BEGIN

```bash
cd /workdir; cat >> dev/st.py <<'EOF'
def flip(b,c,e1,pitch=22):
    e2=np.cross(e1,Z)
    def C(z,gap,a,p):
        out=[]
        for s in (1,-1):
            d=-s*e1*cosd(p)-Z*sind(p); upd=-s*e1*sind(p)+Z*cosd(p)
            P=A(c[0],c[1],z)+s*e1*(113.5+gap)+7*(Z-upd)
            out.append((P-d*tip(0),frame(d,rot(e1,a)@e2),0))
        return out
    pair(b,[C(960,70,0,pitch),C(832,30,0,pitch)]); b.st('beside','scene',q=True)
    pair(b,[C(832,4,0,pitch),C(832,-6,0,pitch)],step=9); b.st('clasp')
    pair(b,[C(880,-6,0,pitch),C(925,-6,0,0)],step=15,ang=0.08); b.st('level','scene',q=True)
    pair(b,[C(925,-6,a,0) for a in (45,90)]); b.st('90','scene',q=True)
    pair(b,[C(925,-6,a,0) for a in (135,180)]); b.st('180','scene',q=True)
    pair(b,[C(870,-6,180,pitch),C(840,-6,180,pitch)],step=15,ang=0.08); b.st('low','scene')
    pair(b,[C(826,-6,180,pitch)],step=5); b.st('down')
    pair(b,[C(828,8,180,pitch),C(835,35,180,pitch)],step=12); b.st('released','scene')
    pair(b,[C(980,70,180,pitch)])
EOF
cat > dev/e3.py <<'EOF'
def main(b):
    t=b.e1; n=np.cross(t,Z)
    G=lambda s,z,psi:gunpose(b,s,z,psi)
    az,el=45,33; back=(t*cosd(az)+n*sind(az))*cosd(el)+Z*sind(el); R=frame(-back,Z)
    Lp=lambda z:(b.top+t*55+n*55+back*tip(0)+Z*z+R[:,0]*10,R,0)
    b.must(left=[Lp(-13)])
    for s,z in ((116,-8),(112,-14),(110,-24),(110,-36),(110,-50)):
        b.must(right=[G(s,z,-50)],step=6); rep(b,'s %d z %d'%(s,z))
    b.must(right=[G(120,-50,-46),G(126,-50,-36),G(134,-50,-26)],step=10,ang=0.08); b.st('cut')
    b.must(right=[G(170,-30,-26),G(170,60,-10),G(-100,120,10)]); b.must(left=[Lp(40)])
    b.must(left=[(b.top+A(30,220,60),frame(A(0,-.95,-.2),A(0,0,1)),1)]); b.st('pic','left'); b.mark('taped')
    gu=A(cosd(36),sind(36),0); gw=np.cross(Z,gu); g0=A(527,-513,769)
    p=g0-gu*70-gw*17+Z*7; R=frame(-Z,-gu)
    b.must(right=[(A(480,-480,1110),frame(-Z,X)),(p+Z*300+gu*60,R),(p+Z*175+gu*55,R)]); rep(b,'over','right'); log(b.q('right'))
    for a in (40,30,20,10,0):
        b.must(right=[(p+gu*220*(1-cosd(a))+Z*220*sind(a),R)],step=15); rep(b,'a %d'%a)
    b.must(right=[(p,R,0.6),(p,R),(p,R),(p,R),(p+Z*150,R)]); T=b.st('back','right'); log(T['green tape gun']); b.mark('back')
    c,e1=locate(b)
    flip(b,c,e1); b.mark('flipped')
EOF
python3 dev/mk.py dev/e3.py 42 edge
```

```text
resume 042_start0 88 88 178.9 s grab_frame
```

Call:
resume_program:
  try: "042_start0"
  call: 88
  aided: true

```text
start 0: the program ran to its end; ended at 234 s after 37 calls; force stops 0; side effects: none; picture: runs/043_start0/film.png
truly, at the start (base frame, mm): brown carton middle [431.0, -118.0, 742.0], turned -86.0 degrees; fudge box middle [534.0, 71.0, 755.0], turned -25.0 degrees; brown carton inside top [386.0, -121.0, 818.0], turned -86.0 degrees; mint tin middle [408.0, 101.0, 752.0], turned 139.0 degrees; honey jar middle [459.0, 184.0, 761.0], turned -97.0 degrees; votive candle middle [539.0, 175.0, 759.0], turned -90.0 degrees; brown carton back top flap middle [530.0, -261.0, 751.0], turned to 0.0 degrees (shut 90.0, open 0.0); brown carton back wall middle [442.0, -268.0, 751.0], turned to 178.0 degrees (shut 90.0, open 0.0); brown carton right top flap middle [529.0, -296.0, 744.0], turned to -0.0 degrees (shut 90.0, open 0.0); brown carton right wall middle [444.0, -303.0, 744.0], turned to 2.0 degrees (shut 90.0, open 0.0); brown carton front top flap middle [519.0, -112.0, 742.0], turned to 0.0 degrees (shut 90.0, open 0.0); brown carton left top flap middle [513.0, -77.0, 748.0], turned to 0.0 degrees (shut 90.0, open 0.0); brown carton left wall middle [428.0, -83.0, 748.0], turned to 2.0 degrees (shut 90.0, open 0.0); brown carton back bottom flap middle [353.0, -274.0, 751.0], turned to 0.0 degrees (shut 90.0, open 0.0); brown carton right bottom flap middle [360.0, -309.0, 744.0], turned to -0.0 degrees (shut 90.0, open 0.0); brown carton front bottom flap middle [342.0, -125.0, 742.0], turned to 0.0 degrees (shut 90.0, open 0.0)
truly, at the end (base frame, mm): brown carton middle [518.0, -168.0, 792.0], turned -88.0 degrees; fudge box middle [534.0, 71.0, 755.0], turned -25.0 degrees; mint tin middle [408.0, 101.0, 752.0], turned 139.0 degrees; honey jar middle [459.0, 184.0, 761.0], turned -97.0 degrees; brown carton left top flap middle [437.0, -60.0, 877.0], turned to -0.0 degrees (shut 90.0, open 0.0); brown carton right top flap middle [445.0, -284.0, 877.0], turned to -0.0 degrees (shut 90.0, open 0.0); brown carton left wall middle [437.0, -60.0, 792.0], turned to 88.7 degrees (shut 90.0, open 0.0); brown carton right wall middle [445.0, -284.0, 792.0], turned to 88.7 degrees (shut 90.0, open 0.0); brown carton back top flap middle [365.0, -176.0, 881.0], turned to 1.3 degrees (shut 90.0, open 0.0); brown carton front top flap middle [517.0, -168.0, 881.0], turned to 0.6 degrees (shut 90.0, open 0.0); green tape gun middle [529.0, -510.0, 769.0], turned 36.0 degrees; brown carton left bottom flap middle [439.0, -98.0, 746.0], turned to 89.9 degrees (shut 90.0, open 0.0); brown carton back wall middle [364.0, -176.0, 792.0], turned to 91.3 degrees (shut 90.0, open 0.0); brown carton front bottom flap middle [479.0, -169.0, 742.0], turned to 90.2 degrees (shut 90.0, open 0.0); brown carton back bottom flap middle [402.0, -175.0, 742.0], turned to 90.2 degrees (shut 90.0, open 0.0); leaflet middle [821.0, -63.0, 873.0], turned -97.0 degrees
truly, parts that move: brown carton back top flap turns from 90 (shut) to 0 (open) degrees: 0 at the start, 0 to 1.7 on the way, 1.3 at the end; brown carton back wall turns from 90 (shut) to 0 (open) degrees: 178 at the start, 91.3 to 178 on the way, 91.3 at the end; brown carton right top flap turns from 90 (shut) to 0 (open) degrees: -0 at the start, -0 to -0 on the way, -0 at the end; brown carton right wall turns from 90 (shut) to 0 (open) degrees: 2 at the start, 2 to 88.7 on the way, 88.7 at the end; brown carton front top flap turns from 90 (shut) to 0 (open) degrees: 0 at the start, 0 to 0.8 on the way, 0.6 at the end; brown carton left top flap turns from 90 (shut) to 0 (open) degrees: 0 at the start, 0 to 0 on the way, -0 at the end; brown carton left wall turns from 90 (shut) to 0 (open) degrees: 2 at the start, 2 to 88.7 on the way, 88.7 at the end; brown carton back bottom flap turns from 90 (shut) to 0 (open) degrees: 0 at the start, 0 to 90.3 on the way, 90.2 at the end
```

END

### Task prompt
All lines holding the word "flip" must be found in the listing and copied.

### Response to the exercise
def flip(b,c,e1,pitch=22):
    flip(b,c,e1); b.mark('flipped')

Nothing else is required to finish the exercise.